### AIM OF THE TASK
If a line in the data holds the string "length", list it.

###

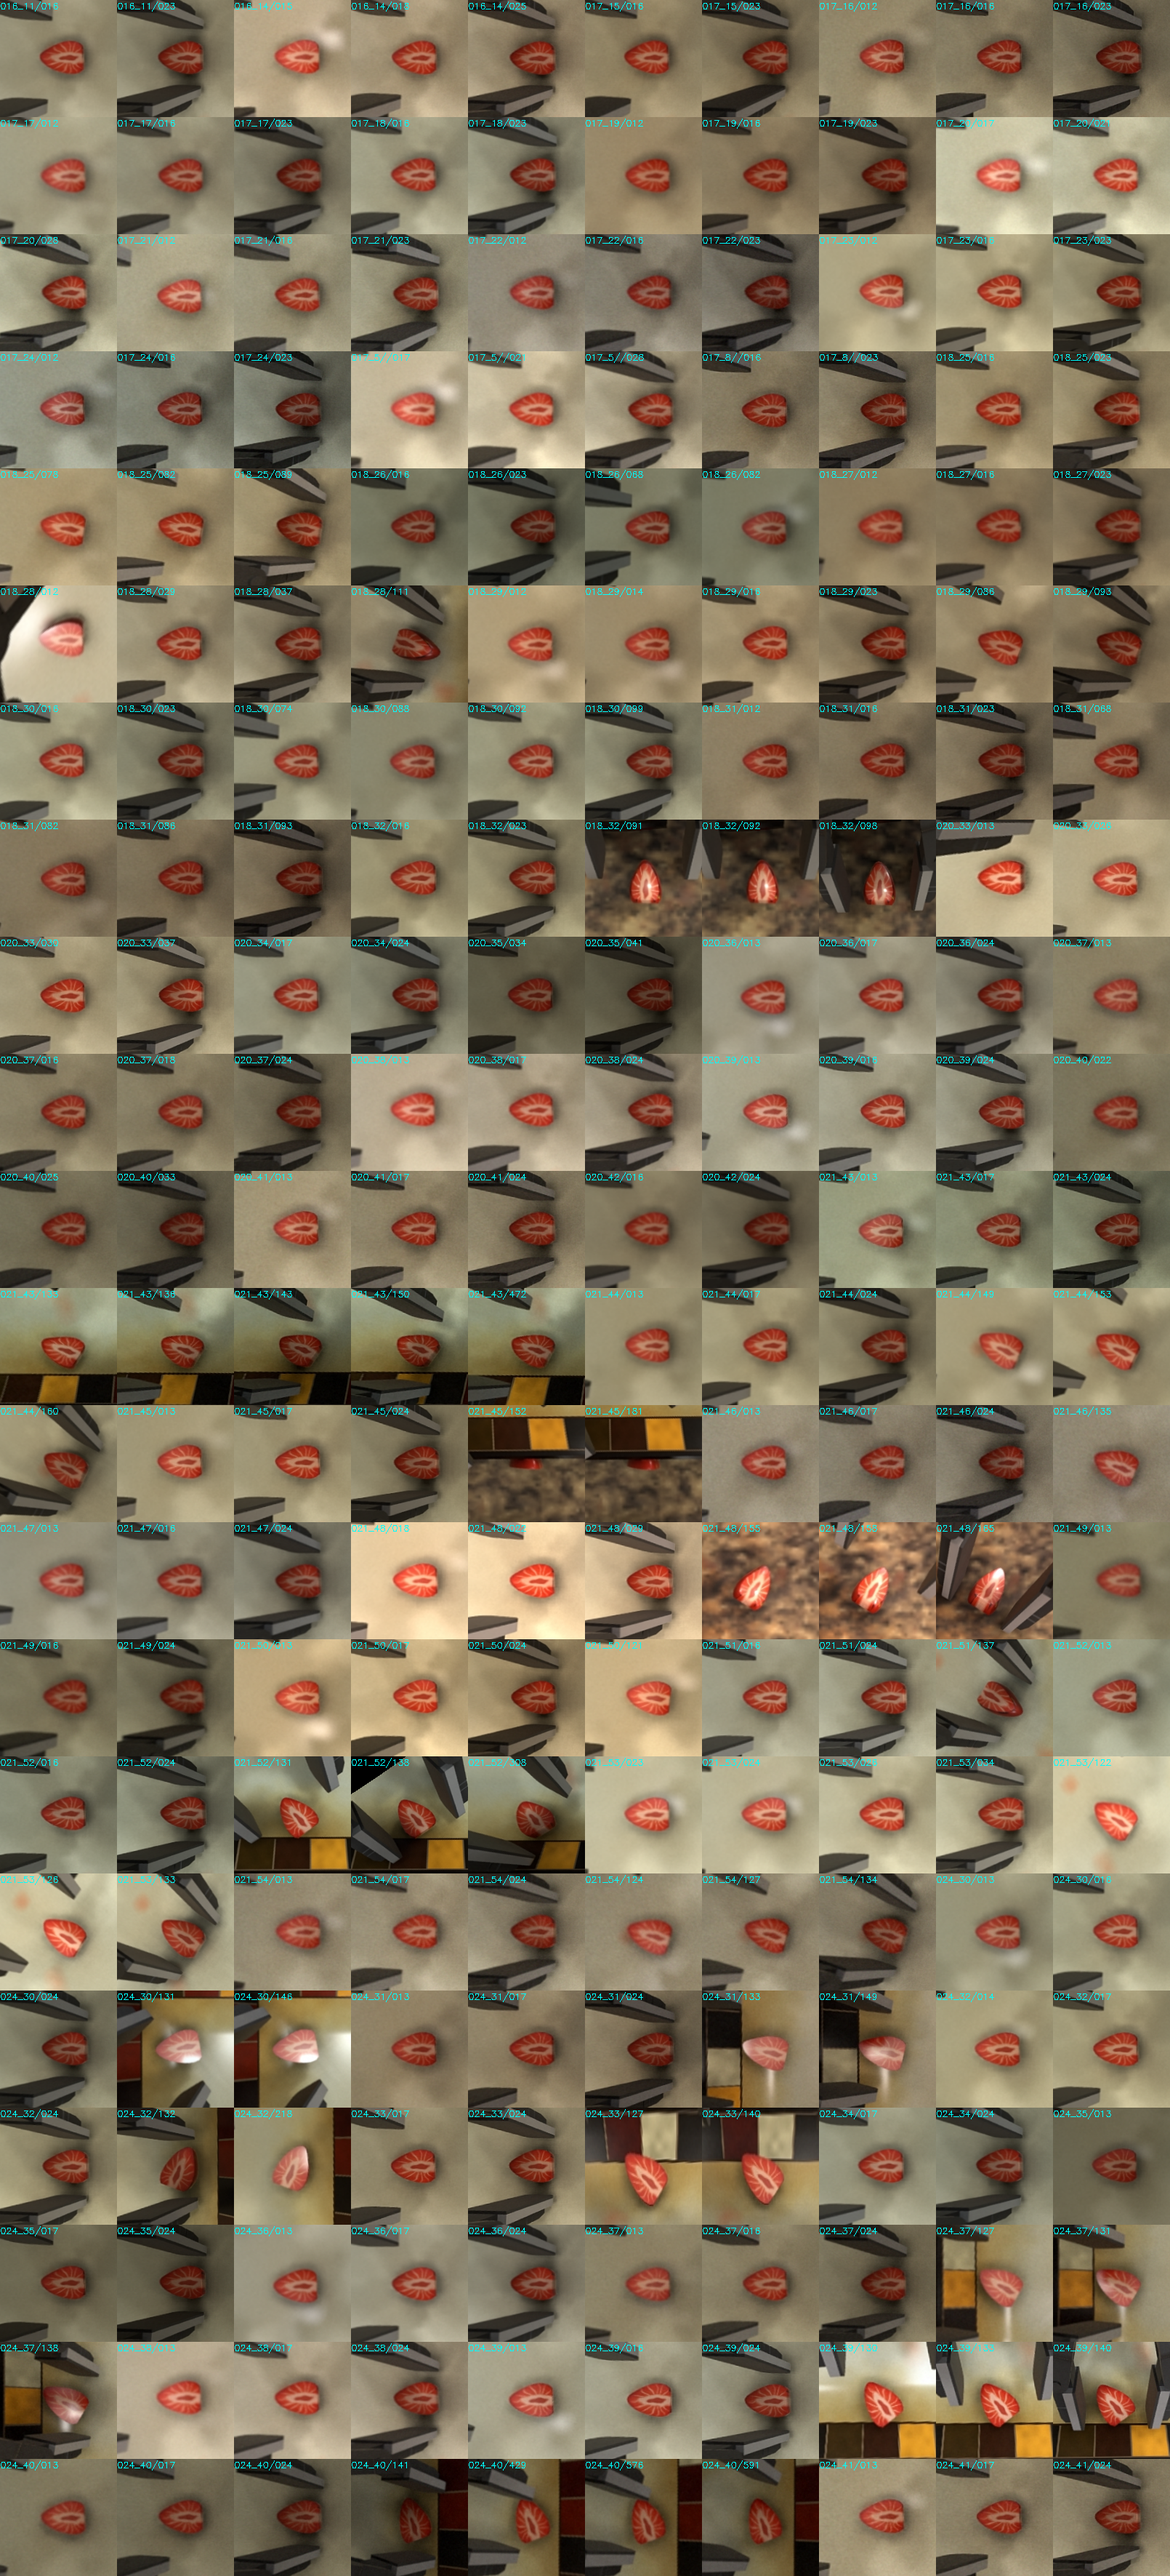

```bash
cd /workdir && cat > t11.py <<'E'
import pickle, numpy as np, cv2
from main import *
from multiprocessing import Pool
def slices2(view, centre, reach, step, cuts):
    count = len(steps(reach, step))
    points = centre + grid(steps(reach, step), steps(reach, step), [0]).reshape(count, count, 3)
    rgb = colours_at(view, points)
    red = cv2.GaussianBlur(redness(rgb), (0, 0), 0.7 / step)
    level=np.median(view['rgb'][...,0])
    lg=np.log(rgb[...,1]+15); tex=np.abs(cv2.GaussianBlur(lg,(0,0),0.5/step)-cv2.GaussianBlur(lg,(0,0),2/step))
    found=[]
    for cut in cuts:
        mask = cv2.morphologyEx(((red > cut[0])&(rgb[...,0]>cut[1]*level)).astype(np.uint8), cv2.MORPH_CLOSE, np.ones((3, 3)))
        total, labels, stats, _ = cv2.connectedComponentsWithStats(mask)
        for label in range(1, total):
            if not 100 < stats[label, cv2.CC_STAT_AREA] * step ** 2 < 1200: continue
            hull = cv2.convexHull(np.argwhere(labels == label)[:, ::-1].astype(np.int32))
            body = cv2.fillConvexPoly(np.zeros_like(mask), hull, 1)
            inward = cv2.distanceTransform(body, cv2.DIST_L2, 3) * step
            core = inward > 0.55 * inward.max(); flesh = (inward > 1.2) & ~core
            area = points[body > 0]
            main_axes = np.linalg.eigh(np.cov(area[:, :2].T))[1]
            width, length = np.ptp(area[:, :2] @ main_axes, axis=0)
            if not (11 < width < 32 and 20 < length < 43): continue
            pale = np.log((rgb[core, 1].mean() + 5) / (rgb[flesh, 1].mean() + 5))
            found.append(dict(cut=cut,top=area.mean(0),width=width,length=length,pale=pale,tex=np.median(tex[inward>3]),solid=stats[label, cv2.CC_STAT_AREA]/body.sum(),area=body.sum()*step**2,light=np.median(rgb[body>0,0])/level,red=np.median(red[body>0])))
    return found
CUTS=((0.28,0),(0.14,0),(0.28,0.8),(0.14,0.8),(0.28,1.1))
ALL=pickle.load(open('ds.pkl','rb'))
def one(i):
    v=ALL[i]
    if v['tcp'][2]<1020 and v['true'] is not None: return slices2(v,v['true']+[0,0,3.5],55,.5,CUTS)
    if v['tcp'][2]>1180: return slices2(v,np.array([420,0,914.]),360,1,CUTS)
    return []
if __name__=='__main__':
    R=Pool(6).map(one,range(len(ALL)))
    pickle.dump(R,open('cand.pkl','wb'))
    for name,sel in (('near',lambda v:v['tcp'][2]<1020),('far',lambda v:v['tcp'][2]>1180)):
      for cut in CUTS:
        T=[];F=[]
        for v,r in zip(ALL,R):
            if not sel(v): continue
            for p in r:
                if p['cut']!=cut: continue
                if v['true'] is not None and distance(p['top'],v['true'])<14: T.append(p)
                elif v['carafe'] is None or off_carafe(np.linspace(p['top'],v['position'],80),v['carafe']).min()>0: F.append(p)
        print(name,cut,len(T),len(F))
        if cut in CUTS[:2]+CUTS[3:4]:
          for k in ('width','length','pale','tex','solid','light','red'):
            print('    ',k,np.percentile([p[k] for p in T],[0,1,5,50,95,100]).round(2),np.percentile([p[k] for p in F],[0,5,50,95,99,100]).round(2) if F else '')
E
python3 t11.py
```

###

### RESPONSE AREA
            width, length = np.ptp(area[:, :2] @ main_axes, axis=0)
            if not (11 < width < 32 and 20 < length < 43): continue
            found.append(dict(cut=cut,top=area.mean(0),width=width,length=length,pale=pale,tex=np.median(tex[inward>3]),solid=stats[label, cv2.CC_STAT_AREA]/body.sum(),area=body.sum()*step**2,light=np.median(rgb[body>0,0])/level,red=np.median(red[body>0])))
          for k in ('width','length','pale','tex','solid','light','red'):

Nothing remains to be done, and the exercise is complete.